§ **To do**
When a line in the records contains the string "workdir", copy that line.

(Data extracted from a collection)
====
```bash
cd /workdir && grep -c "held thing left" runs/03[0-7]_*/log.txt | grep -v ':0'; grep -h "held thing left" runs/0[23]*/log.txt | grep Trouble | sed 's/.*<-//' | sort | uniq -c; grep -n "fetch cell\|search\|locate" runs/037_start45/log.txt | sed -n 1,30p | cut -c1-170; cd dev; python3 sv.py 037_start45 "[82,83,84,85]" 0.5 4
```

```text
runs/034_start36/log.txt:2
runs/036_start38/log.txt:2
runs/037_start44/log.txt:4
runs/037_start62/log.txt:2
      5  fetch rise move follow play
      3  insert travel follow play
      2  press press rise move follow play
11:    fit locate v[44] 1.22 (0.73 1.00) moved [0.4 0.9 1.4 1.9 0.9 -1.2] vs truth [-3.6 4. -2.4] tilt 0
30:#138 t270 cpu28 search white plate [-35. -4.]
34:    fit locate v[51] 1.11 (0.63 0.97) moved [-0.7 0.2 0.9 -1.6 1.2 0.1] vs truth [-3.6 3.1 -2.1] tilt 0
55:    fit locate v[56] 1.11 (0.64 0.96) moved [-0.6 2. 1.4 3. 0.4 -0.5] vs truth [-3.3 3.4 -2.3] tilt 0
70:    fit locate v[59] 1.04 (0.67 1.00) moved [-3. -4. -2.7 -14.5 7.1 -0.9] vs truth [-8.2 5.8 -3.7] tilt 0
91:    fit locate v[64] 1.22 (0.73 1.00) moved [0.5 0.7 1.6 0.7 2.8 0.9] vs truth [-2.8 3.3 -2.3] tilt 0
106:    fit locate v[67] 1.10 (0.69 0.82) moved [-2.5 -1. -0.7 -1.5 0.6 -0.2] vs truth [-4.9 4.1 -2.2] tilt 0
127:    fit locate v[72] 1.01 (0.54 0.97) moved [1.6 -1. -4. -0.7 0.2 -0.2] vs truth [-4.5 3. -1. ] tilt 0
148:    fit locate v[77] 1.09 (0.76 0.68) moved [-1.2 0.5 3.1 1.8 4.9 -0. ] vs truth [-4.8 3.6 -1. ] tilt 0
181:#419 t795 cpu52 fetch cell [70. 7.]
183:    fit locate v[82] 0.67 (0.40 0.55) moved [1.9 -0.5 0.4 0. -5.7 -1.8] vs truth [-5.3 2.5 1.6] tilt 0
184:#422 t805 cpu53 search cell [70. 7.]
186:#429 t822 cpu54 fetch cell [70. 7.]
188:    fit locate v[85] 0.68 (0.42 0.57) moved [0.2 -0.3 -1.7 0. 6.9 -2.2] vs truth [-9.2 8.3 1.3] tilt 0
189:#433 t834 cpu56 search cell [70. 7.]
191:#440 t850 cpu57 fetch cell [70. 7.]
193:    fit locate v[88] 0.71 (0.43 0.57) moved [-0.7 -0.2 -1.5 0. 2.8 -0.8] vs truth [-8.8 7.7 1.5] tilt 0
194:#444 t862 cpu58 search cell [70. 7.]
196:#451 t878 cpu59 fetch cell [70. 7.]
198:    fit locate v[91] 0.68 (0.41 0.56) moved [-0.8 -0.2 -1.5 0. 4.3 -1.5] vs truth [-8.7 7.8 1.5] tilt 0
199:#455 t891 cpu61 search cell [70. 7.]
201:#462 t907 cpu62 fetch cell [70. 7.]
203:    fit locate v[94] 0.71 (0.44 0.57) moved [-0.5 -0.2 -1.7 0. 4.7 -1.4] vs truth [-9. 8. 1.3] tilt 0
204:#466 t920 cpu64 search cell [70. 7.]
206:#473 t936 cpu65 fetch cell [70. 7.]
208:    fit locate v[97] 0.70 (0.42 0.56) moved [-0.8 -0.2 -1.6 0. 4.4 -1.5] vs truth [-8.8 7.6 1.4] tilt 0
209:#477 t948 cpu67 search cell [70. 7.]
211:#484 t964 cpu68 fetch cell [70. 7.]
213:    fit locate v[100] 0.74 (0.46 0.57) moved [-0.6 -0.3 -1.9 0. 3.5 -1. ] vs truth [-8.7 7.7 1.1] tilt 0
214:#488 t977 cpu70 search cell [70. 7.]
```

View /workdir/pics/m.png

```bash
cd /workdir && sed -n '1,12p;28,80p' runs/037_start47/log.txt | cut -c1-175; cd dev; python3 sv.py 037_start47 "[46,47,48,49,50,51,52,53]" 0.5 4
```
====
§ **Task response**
cd /workdir && grep -c "held thing left" runs/03[0-7]_*/log.txt | grep -v ':0'; grep -h "held thing left" runs/0[23]*/log.txt | grep Trouble | sed 's/.*<-//' | sort | uniq -c; grep -n "fetch cell\|search\|locate" runs/037_start45/log.txt | sed -n 1,30p | cut -c1-170; cd dev; python3 sv.py 037_start45 "[82,83,84,85]" 0.5 4
View /workdir/pics/m.png
cd /workdir && sed -n '1,12p;28,80p' runs/037_start47/log.txt | cut -c1-175; cd dev; python3 sv.py 037_start47 "[46,47,48,49,50,51,52,53]" 0.5 4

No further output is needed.